Toen we nog uit konden kijken naar nieuwe Jaguars: XE prototype smaakte goed
Het zal er in 2025 zeker nog niet van komen dat we met een nieuwe Jaguar gaan rijden. Dan maar herinneringen ophalen aan vroeger! Deze maand tien jaar geleden maakten we de eerste kilometers met een prototype van de Jaguar XE. Ze wilden zo graag dat we zouden ervaren hoe goed de nieuwe compacte sportsedan zou rijden dat we al ver voor de marktintroductie aan een prototype mochten ruiken.
En dat begrepen we meteen. Het enthousiaste oordeel van Michiel Willebrands zal ze in Coventry in verrukking gebracht hebben: Dat Jaguar veel in zijn mars heeft, wisten we. Toch heeft het merk onze verwachtingen met de XE overtroffen. De auto maakt een zeer degelijke, uitgebalanceerde en solide indruk en kan zich qua rijeigenschappen moeiteloos meten met de gevestigde orde. We durven zelfs te stellen dat dit de best sturende auto in z'n klasse is. Het succes van de XE zal vallen of staan met de bereidheid van de consument om eens uit de vertrouwde 3-series, C-klasses en A4's te stappen.
Dat oordeel veranderde niet toen we enkele maanden later met een productieversie reden.
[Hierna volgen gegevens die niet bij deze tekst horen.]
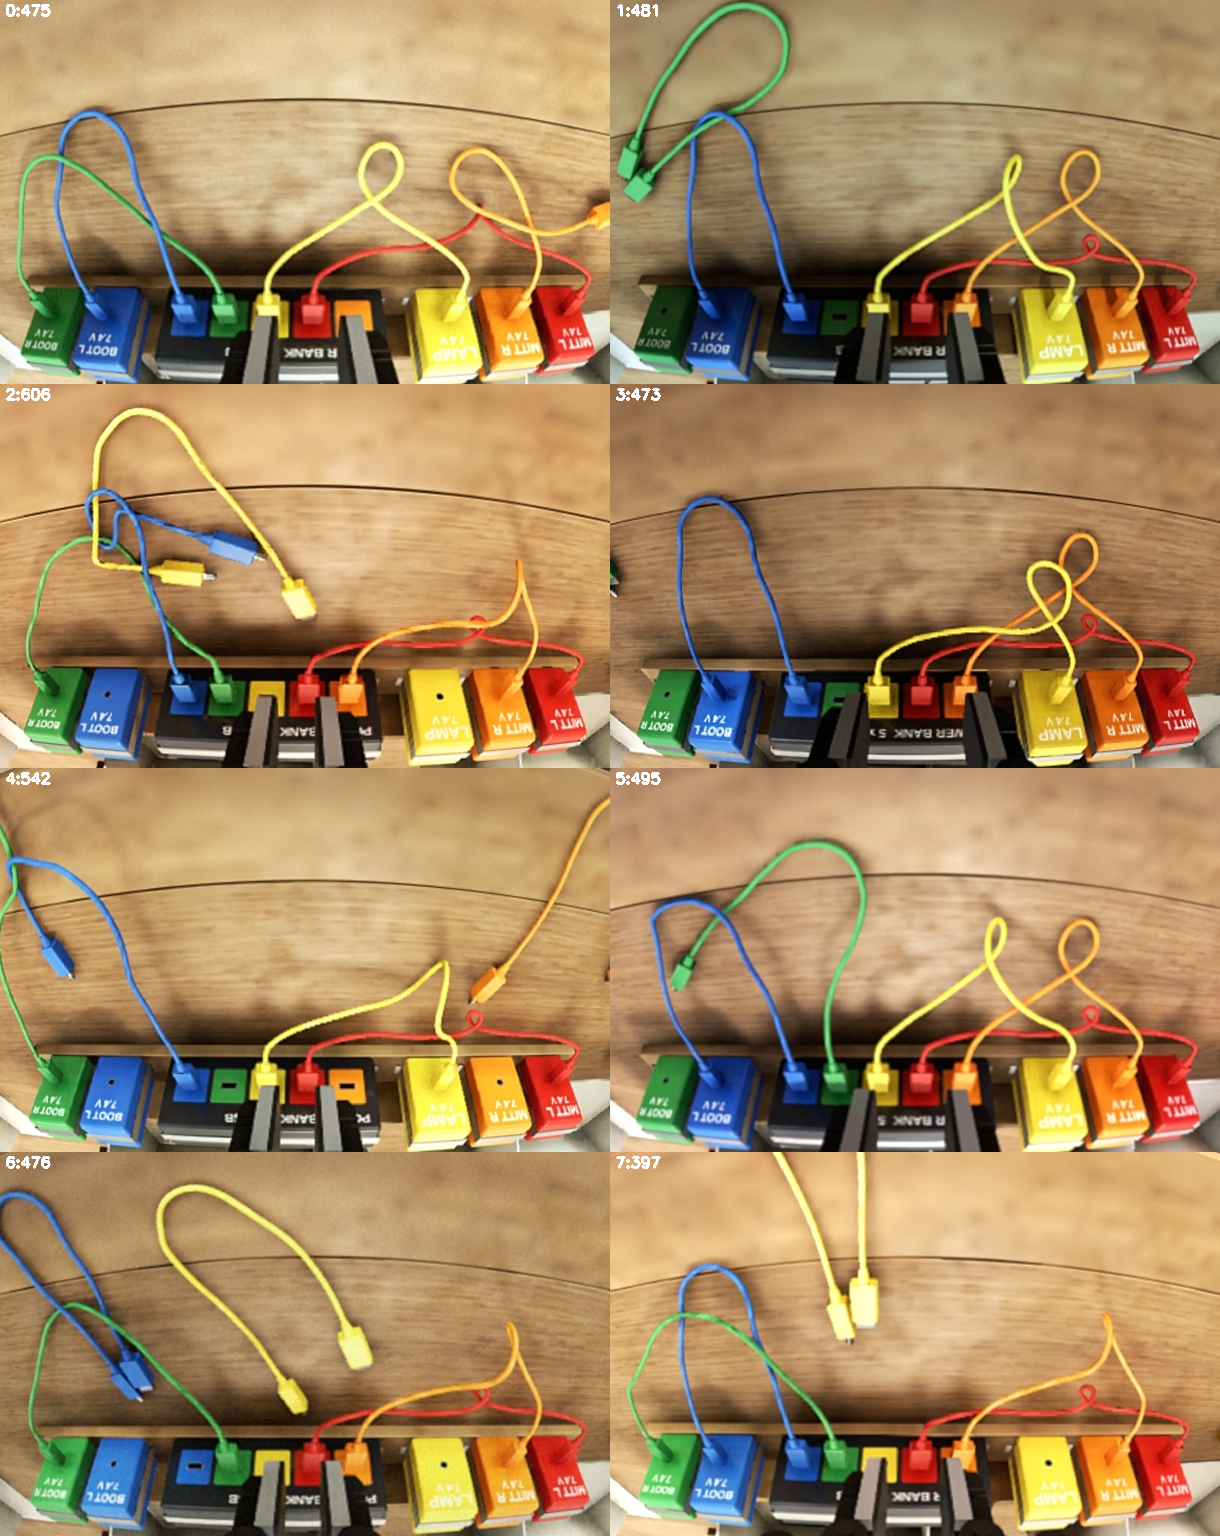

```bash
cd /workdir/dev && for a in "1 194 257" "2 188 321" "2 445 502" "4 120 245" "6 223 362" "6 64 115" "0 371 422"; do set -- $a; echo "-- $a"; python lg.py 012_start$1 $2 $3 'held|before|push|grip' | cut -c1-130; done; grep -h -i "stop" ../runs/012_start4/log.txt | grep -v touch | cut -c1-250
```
En 18 juni zou het dan zo ver zijn dat de XE als kleinste van alle Jaguars in de showroom kwam. De eerste vergelijkende test maakten we nog diezelfde zomer. Jaguar zette vooral in op diesels en daarom nam een 180 pk sterke 2.0d het op tegen een BMW 420d Gran Coupe en een Mercedes C220 CDI. Het werd niet de zege waarop ze bij Jaguar misschien wel een beetje rekenden.
Toch konden ze bij het Engelse merk wel voortbouwen op de conclusie:
De Jaguar XE is een welkome aanwinst in dit segment. Wie rijplezier en een onderscheidend uiterlijk hoog op de prioriteitenlijst heeft staan, moet óf nog even wachten op de Alfa Romeo Giulia, óf de XE bestellen. Met een betere aandrijflijn zou de Jaguar deze test waarschijnlijk hebben gewonnen. Het is vooral het bokkige karakter van de motor onderin waardoor de Mercedes-Benz en de BMW hem inhalen, zij het met een minimaal verschil. De C-klasse doet dat dankzij zijn ruimteaanbod, comfort en prijsstelling iets overtuigender dan de Gran Coupé. Maar het zou ons niet verbazen als de rangorde bij een vergelijkende test met andere aandrijflijnen anders uitpakt.